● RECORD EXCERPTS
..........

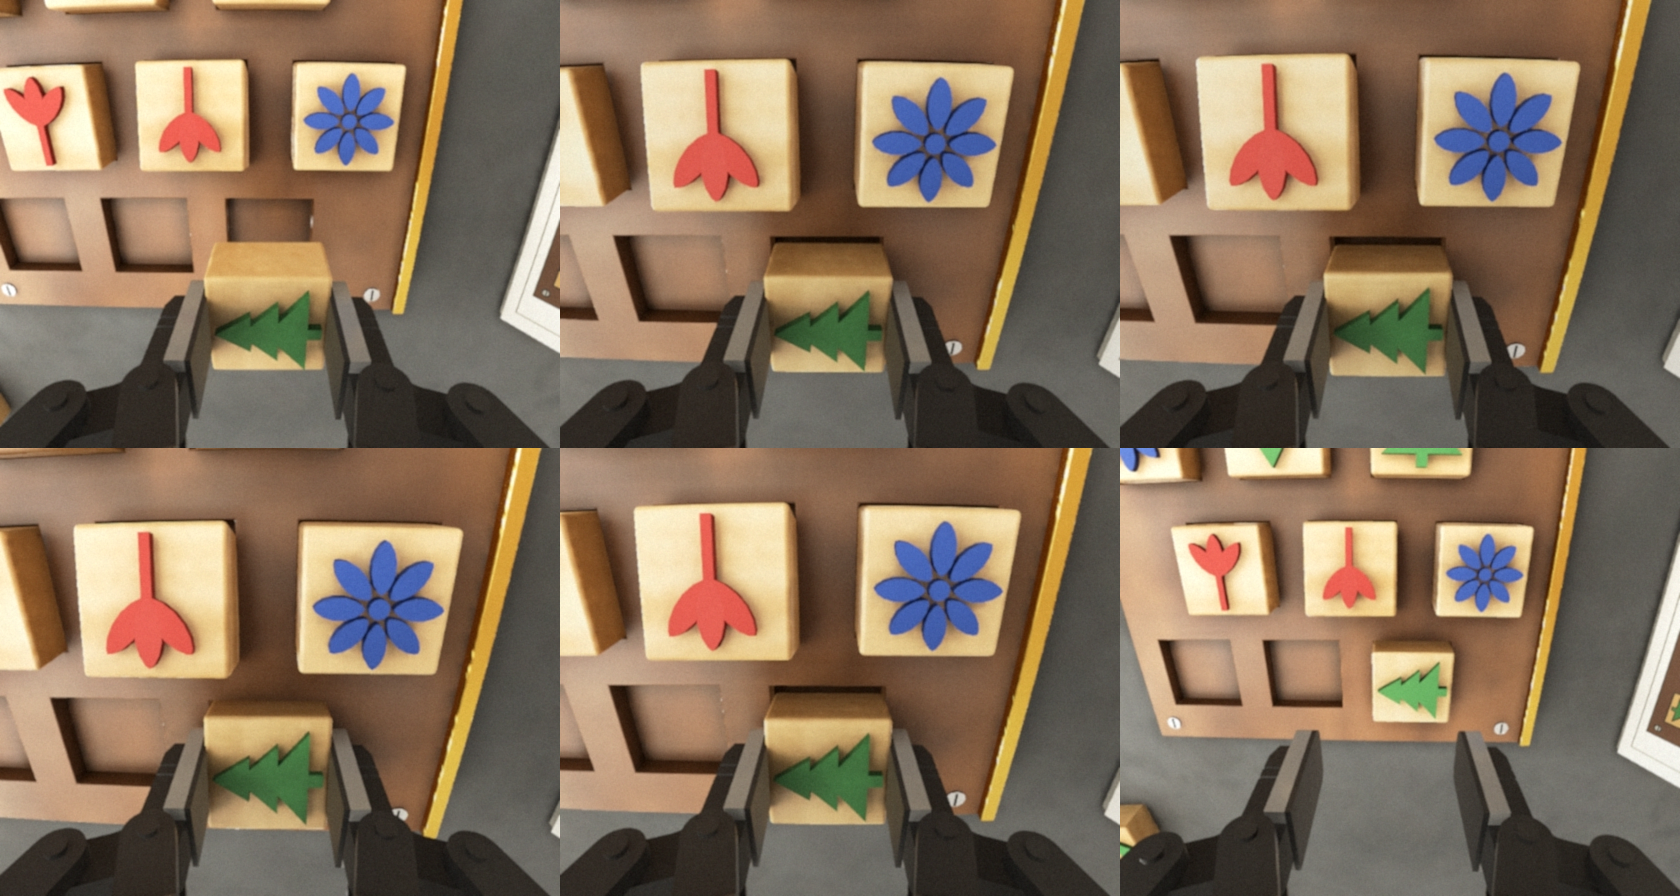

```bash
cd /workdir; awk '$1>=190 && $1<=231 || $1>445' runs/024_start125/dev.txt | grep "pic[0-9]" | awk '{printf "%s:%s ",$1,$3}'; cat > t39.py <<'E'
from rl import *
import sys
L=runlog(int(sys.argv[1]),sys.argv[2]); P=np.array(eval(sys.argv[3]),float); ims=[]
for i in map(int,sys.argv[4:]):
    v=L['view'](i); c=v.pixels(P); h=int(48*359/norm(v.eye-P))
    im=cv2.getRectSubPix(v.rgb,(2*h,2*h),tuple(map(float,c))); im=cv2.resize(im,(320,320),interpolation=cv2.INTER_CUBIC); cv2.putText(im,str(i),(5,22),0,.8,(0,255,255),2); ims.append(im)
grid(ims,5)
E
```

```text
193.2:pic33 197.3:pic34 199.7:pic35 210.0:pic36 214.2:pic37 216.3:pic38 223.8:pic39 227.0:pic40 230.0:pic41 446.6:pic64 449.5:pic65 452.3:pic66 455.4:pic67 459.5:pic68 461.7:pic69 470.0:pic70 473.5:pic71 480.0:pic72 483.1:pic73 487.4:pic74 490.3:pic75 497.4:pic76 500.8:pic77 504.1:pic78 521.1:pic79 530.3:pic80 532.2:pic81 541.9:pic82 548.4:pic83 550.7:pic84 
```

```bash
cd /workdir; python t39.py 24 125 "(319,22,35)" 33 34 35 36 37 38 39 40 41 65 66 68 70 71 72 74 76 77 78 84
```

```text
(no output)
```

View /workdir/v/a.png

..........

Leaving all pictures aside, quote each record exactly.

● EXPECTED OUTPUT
```bash
cd /workdir; awk '$1>=190 && $1<=231 || $1>445' runs/024_start125/dev.txt | grep "pic[0-9]" | awk '{printf "%s:%s ",$1,$3}'; cat > t39.py <<'E'
from rl import *
import sys
L=runlog(int(sys.argv[1]),sys.argv[2]); P=np.array(eval(sys.argv[3]),float); ims=[]
for i in map(int,sys.argv[4:]):
    v=L['view'](i); c=v.pixels(P); h=int(48*359/norm(v.eye-P))
    im=cv2.getRectSubPix(v.rgb,(2*h,2*h),tuple(map(float,c))); im=cv2.resize(im,(320,320),interpolation=cv2.INTER_CUBIC); cv2.putText(im,str(i),(5,22),0,.8,(0,255,255),2); ims.append(im)
grid(ims,5)
E
```

```text
193.2:pic33 197.3:pic34 199.7:pic35 210.0:pic36 214.2:pic37 216.3:pic38 223.8:pic39 227.0:pic40 230.0:pic41 446.6:pic64 449.5:pic65 452.3:pic66 455.4:pic67 459.5:pic68 461.7:pic69 470.0:pic70 473.5:pic71 480.0:pic72 483.1:pic73 487.4:pic74 490.3:pic75 497.4:pic76 500.8:pic77 504.1:pic78 521.1:pic79 530.3:pic80 532.2:pic81 541.9:pic82 548.4:pic83 550.7:pic84 
```

```bash
cd /workdir; python t39.py 24 125 "(319,22,35)" 33 34 35 36 37 38 39 40 41 65 66 68 70 71 72 74 76 77 78 84
```

```text
(no output)
```

View /workdir/v/a.png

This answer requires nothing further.